I have a 1991 dodge daytona es 2.5 liter non turbo. I am changing the fuel filter and I am confuesed on how to take off the fuel lines that connect to the filter. The connections are very corroded and cannot figure it out. If anybody can help me out on that I would greatly appreciate it.
When they are corroded, I cut the crimp at the quick-connect, remove the rubber lines, and use new fuel injection hose from the filter to the rigid lines, and use clamps made for fuel injection. Be sure to use fuel injection hose rated for SAE 30R9 and not 30R6, as the latter doesn't have a high enough rating for the output pressure of the pump.
Im looking for where i can get an online or free copy of the 1988 Daytona's repair manual, im doing the engine work myself, the head blew, and now i cant seem to get the electrical right, and its snowed in right now, anyone who can help me would be great, and any advice on what i can do to get more power from my 2.2L base non turbo would be greatly appreciated
i have wiring diagrams for all the years of the daytonas. i can copy it and post it on here or email it to you.

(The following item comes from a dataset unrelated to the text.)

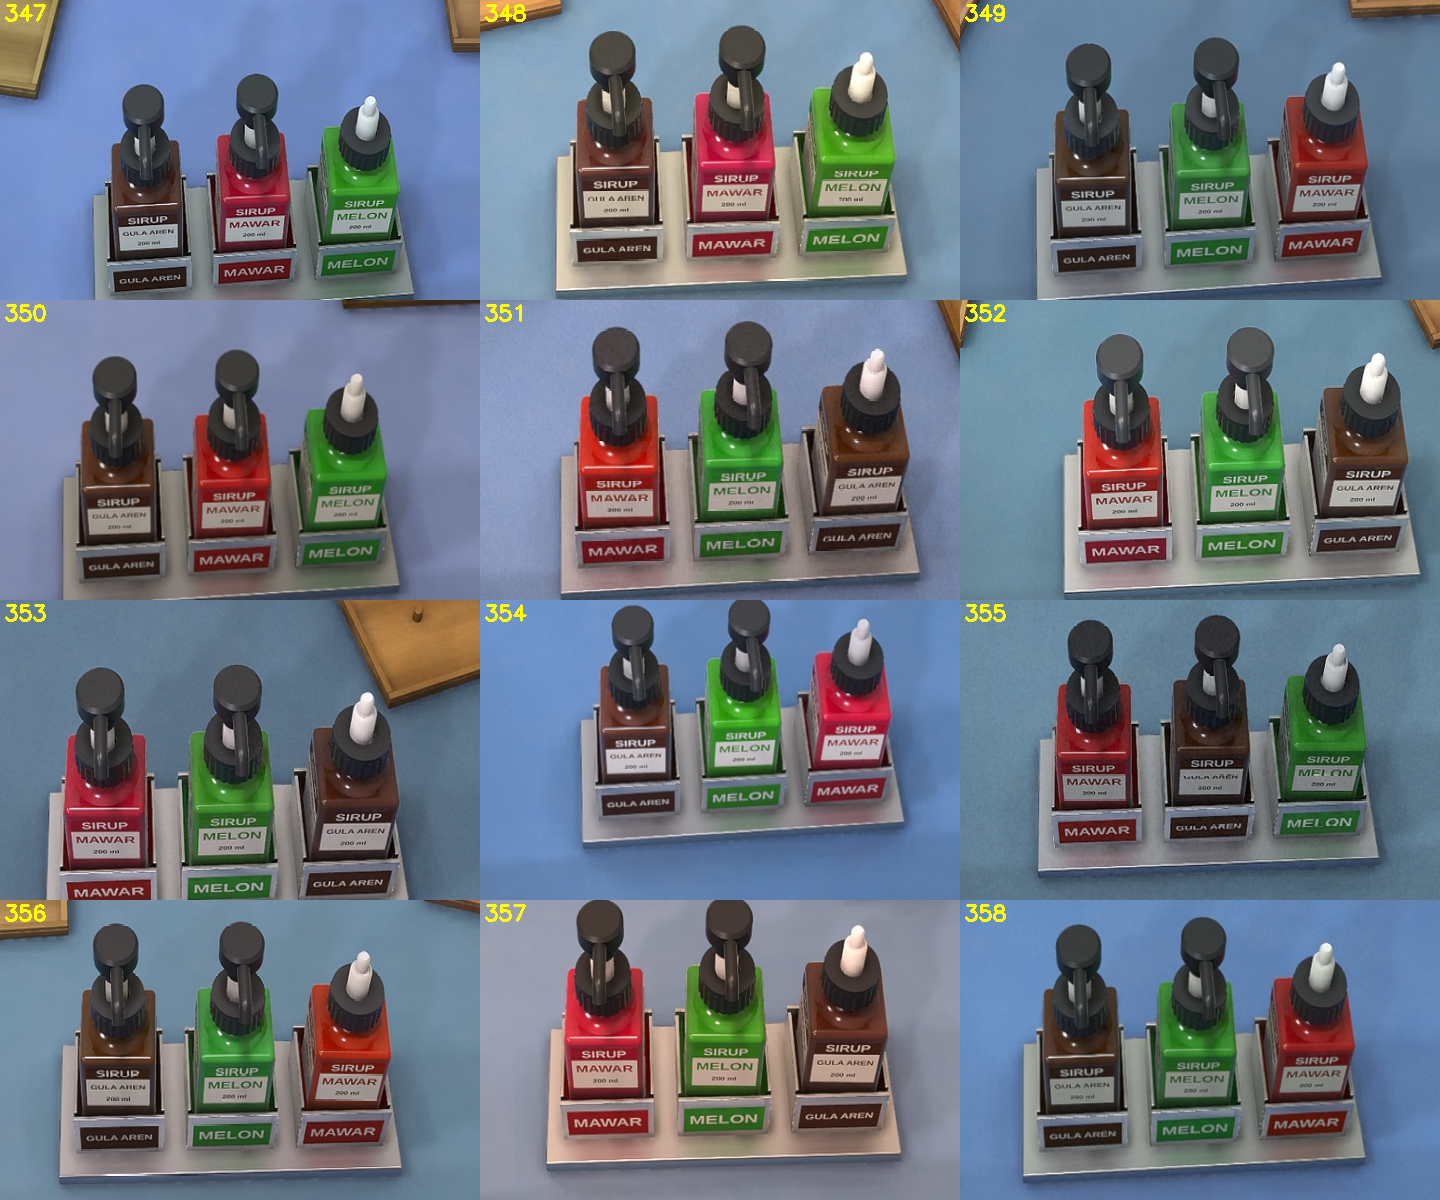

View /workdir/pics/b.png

I just a 93 Iroc and going to do some work on it. Could you send me the wiring diagrams for it to scottwilk3@yahoo.com.
If you have paypal I could drop a few bux your way for them.
I am wanting to swap short blocks between a 1989 dodge daytona turbo and a 1989 dodge daytona non-turbo and was wondering in i would have a problem with the oil feed line for the turbo not being on the naturally aspirated block.
I am wanting to swap short blocks between a 1989 dodge daytona turbo and a 1989 dodge daytona non-turbo and was wondering in i would have a problem with the oil feed line for the turbo not being on the naturally aspirated block.
only thing i see that could cause a problem is the base pan the oil return line would be there, so youd need another pan, or do you want to swap JUST the block and keep the head and the pan??